Dengan memaksakan kehendak, ia berusaha menyeragamkan ideologi, budaya,
dan seni. Ideologi NASAKOM (Nasionalisme, agama, dan komunis) dipaksakan
berlaku secara despotis. Demikian pula, seni yang boleh dipertunjukkan
hanya seni gaya Lekra. Sementara yang berjiwa keagamaan dinyatakan
sebagai musuh revolusi. Begitu pun Soeharto, berusaha menyeragamkan
ideologi melalui asas tunggal Pancasila. Hasilnya, kehancuran.
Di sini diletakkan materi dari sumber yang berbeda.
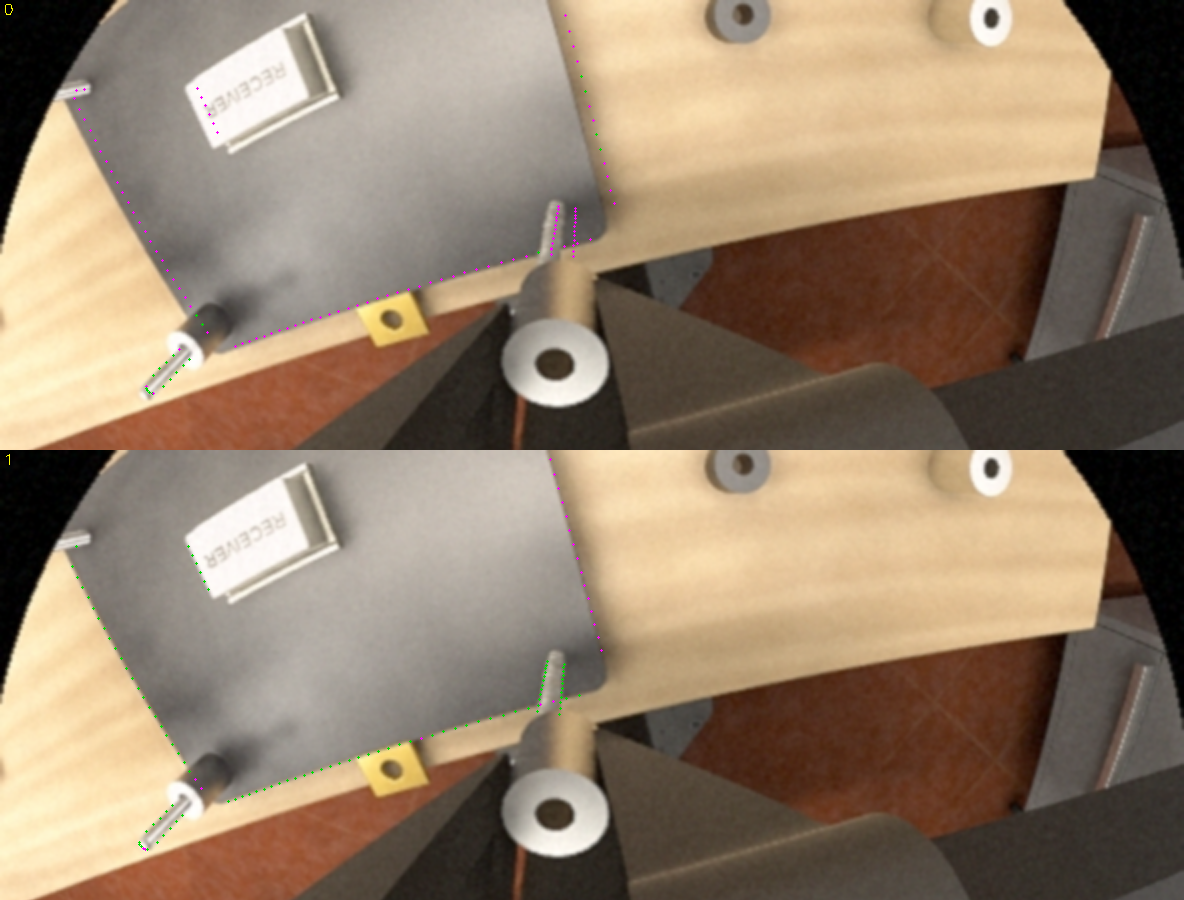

· PEMAHAMAN DAN PELANGGARAN TERHADAP PANCASILA SAAT INI
Ideologi
Pancasila merupakan dasar negara yang mengakui dan mengagungkan
keberadaan agama dalam pemerintahan. Sehingga kita sebagai warga negara
Indonesia tidak perlu meragukan konsistensi atas Ideologi Pancasila
terhadap agama. Tidak perlu berusaha mengganti ideologi Pancasila dengan
ideologi berbasis agama dengan alasan bahwa ideologi Pancasila bukan
ideologi beragama. Ideologi Pancasila adalah ideologi beragama.
Sesama
umat beragama seharusnya kita saling tolong menolong. Tidak perlu
melakukan permusuhan ataupun diskriminasi terhadap umat yang berbeda
agama, berbeda keyakinan maupun berbeda adat istiadat.
Hanya
karena merasa berasal dari agama mayoritas tidak seharusnya kita
merendahkan umat yang berbeda agama ataupun membuat aturan yang secara
langsung dan tidak langsung memaksakan aturan agama yang dianut atau
standar agama tertentu kepada pemeluk agama lainya dengan dalih
moralitas.
Hendaknya
kita tidak menggunakan standar sebuah agama tertentu untuk dijadikan
tolak ukur nilai moralitas bangsa Indonesia. Sesungguhnya tidak ada
agama yang salah dan mengajarkan permusuhan.
Agama yang diakui di Indonesia ada 5, yaitu Islam, Kristen, Katolik, Budha dan Hindu.
Sebuah
kesalahan fatal bila menjadikan salah satu agama sebagai standar tolak
ukur benar salah dan moralitas bangsa. Karena akan terjadi chaos dan
timbul gesekan antar agama. kalaupun penggunaan dasar agama haruslah
mengakomodir standar dari Islam, Kristen, Katolik, Budha dan Hindu bukan
berdasarkan salah satu agama entah agama mayoritas ataupun minoritas.